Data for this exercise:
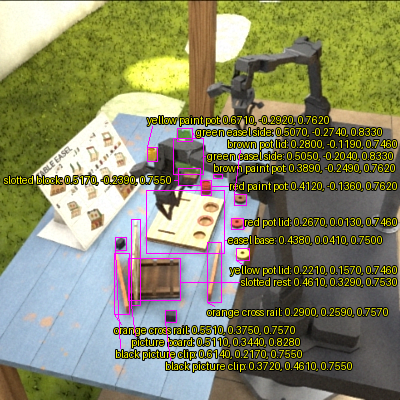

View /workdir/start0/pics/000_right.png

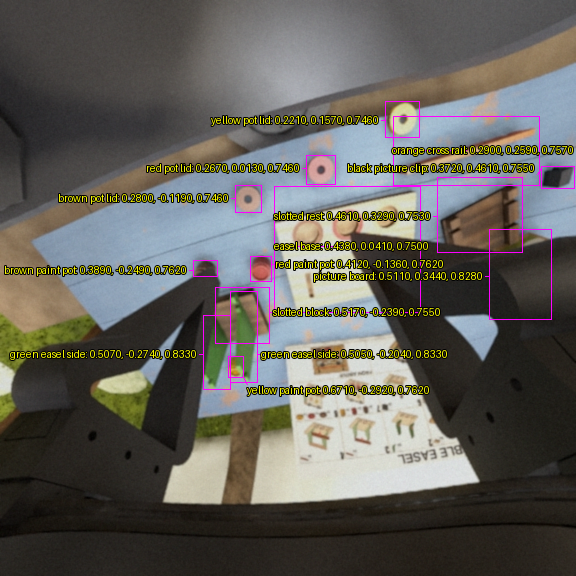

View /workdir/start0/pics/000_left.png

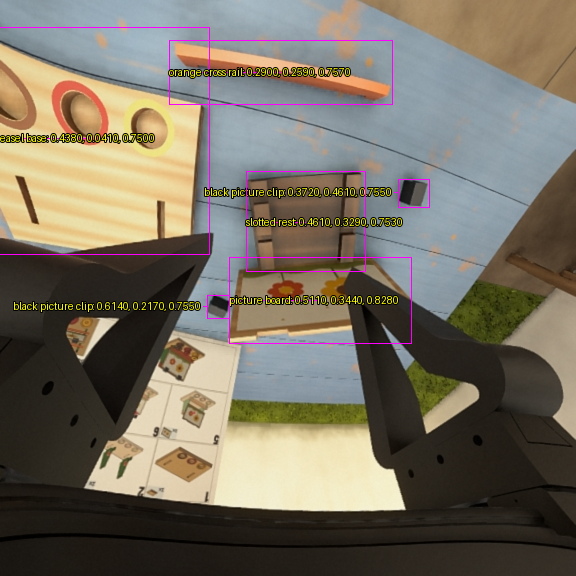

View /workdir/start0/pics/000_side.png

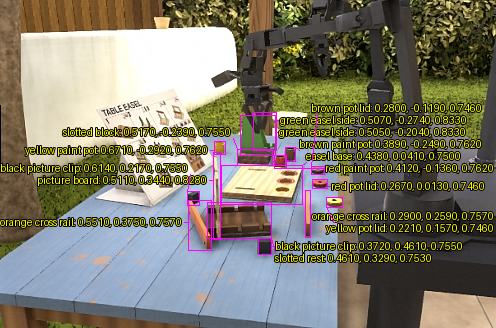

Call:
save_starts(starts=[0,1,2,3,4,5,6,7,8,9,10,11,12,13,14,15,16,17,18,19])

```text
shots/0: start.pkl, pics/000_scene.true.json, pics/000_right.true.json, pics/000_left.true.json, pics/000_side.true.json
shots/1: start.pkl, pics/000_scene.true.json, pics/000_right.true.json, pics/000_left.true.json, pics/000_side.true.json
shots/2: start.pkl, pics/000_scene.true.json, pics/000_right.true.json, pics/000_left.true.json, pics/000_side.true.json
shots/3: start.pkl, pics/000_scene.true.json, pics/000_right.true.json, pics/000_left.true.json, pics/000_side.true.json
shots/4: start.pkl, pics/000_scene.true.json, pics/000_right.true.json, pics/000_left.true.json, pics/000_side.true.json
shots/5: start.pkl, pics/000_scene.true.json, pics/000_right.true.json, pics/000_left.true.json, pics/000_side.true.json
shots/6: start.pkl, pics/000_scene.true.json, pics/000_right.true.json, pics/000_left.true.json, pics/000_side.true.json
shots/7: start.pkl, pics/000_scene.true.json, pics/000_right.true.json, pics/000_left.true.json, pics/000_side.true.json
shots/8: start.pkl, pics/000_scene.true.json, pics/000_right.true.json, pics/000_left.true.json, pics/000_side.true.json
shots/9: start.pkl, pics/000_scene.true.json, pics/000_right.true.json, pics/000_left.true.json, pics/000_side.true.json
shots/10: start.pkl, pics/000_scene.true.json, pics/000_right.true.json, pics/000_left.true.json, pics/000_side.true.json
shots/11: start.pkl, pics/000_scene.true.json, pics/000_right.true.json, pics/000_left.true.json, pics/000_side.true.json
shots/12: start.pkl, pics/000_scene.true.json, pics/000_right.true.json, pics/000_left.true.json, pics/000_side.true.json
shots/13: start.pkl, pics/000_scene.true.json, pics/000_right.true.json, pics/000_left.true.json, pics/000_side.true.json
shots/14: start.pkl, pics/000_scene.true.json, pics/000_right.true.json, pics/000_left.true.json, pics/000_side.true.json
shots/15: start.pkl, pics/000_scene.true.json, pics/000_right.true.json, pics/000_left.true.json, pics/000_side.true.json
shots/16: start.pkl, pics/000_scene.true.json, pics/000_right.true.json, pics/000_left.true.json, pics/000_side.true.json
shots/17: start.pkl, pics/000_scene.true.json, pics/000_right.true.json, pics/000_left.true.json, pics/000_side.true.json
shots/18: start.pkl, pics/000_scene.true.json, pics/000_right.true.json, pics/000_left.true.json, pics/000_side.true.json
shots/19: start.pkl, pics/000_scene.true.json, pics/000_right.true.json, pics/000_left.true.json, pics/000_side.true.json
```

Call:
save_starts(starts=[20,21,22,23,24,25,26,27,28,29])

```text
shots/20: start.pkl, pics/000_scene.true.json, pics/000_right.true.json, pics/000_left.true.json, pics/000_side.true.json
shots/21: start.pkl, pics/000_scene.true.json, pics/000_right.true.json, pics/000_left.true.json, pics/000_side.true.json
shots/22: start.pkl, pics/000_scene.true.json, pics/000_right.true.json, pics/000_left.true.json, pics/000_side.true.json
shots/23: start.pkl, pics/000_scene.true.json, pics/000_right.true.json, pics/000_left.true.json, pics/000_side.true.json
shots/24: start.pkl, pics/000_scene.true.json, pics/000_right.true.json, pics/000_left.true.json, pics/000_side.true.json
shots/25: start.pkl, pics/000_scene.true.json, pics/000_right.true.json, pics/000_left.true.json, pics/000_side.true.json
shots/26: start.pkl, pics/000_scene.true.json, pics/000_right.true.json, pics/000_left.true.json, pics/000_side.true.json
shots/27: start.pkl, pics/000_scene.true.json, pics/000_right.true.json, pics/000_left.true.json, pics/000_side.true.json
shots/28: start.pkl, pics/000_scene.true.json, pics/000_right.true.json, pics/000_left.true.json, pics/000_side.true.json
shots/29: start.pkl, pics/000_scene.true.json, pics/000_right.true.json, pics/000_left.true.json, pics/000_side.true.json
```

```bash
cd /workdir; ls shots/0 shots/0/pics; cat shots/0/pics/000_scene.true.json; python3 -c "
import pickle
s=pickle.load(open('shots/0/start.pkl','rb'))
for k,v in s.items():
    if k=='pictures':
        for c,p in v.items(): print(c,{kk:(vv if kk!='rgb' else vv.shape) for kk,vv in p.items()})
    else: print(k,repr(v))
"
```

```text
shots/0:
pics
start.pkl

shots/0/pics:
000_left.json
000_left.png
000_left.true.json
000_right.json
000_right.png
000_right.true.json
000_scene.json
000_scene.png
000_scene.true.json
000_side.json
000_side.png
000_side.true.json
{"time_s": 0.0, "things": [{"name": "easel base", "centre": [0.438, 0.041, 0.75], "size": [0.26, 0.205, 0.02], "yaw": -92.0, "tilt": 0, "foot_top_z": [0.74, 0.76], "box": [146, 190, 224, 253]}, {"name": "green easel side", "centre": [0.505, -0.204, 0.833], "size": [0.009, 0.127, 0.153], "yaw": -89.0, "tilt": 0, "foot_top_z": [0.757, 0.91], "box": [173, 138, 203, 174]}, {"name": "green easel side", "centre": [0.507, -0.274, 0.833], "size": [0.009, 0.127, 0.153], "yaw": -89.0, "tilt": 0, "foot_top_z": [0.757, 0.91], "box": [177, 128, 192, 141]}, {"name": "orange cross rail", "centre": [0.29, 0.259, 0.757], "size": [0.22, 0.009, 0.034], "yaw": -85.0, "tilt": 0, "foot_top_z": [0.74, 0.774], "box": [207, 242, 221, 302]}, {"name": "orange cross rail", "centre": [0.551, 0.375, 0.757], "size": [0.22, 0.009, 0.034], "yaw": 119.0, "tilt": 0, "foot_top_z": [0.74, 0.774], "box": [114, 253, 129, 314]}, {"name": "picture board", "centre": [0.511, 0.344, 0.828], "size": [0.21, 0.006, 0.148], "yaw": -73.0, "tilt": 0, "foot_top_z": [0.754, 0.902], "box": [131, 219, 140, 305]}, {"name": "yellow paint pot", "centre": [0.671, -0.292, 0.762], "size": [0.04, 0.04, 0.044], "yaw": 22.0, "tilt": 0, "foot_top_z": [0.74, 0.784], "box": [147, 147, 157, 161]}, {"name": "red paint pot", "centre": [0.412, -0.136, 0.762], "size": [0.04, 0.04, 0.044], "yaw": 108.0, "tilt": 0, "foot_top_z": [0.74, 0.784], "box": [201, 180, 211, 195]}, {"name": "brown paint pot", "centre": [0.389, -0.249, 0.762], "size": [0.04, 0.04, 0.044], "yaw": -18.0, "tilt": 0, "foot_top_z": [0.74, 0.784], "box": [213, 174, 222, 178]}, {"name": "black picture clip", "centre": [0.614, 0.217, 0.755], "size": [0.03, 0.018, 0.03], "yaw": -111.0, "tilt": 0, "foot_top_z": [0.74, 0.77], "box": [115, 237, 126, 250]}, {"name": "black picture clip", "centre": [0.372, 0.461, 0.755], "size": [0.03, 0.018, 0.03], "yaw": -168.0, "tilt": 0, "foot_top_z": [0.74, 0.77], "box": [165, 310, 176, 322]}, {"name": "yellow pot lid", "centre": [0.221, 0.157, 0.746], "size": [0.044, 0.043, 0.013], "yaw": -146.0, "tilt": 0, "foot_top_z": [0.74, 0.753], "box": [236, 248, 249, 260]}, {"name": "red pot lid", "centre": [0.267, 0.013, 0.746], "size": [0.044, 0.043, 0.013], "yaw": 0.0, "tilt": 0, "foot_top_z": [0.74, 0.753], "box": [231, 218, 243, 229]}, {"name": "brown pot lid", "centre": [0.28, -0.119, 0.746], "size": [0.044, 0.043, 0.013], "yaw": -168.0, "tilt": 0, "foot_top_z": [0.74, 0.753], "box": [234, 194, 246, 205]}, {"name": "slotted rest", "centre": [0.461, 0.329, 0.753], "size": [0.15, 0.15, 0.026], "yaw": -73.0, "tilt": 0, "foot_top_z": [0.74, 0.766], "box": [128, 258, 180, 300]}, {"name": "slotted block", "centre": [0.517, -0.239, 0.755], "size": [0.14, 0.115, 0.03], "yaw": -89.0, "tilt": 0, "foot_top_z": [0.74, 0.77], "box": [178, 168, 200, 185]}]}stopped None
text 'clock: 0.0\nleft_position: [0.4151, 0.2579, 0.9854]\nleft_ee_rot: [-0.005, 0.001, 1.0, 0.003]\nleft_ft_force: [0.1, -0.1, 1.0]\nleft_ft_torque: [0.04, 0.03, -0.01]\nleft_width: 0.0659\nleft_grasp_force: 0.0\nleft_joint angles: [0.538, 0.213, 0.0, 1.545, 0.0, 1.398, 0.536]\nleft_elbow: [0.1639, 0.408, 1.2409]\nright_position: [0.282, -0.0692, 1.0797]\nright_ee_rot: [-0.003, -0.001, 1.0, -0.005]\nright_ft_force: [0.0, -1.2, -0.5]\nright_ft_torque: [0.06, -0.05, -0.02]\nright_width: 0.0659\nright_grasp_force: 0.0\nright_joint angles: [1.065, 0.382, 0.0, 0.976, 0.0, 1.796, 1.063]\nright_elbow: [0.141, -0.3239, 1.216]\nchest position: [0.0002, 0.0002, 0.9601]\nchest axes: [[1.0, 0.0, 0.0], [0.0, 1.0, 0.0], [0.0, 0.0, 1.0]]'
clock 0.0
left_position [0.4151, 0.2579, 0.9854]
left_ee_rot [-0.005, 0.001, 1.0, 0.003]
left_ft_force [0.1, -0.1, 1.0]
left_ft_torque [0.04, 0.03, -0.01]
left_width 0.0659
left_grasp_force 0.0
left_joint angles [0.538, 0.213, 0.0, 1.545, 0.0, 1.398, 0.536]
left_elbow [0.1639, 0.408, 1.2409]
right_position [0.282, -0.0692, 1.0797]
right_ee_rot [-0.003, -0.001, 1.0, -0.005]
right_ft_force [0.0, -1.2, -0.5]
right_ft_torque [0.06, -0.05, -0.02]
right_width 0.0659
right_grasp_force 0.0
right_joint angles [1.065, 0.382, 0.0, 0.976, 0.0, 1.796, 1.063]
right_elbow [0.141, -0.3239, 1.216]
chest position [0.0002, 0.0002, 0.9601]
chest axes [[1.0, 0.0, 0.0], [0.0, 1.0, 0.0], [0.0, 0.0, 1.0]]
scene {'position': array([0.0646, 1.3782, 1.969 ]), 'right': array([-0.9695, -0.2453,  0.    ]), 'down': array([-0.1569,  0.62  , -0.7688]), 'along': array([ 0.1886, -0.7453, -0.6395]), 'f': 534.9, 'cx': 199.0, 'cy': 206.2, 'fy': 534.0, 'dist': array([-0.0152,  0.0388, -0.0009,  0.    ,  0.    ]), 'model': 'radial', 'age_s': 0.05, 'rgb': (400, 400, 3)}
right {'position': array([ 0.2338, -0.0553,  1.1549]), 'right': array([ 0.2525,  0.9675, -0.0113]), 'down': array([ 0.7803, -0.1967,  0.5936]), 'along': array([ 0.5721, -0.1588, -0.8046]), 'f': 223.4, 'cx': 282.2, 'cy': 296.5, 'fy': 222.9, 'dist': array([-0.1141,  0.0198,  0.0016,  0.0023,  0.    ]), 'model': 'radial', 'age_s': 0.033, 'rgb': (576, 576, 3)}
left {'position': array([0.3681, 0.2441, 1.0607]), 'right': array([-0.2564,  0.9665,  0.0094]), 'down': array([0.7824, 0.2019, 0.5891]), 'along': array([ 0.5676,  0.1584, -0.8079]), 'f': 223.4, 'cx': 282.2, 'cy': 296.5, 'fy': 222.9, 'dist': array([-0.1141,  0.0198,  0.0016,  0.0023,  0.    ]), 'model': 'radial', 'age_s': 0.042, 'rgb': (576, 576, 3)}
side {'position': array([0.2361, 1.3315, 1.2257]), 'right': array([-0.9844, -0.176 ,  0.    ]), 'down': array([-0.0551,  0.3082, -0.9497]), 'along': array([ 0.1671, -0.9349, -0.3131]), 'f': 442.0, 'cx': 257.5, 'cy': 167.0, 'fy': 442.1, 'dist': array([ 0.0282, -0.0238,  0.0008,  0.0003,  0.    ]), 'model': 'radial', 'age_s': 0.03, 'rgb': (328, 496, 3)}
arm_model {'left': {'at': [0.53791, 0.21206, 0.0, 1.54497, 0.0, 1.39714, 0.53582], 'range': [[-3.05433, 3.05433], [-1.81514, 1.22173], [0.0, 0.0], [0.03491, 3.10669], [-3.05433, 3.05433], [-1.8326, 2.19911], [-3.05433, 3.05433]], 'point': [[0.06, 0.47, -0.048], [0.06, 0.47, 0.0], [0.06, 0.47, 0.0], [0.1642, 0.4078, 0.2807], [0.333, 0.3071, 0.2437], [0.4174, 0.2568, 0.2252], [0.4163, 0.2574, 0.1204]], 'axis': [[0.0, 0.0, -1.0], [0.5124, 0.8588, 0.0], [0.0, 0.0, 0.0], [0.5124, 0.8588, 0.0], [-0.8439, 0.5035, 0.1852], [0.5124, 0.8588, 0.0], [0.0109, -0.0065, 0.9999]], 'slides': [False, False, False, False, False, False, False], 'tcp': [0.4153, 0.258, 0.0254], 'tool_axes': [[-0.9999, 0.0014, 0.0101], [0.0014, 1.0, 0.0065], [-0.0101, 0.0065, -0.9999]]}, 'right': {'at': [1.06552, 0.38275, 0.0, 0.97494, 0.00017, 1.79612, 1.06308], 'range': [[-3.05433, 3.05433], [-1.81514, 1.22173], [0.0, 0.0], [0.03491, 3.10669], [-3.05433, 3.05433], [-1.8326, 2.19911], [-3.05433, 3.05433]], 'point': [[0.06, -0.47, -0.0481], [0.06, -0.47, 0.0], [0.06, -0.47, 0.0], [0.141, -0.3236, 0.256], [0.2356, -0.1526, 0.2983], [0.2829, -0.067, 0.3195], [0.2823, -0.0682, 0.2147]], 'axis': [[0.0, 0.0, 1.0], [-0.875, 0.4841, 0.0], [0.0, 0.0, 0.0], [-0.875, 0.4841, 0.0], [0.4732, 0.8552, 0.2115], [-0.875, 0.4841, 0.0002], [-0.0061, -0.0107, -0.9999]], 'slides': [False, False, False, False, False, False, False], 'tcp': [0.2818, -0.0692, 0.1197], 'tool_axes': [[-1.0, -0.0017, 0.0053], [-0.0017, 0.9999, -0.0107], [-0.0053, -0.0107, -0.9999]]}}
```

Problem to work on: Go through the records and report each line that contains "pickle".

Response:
import pickle
s=pickle.load(open('shots/0/start.pkl','rb'))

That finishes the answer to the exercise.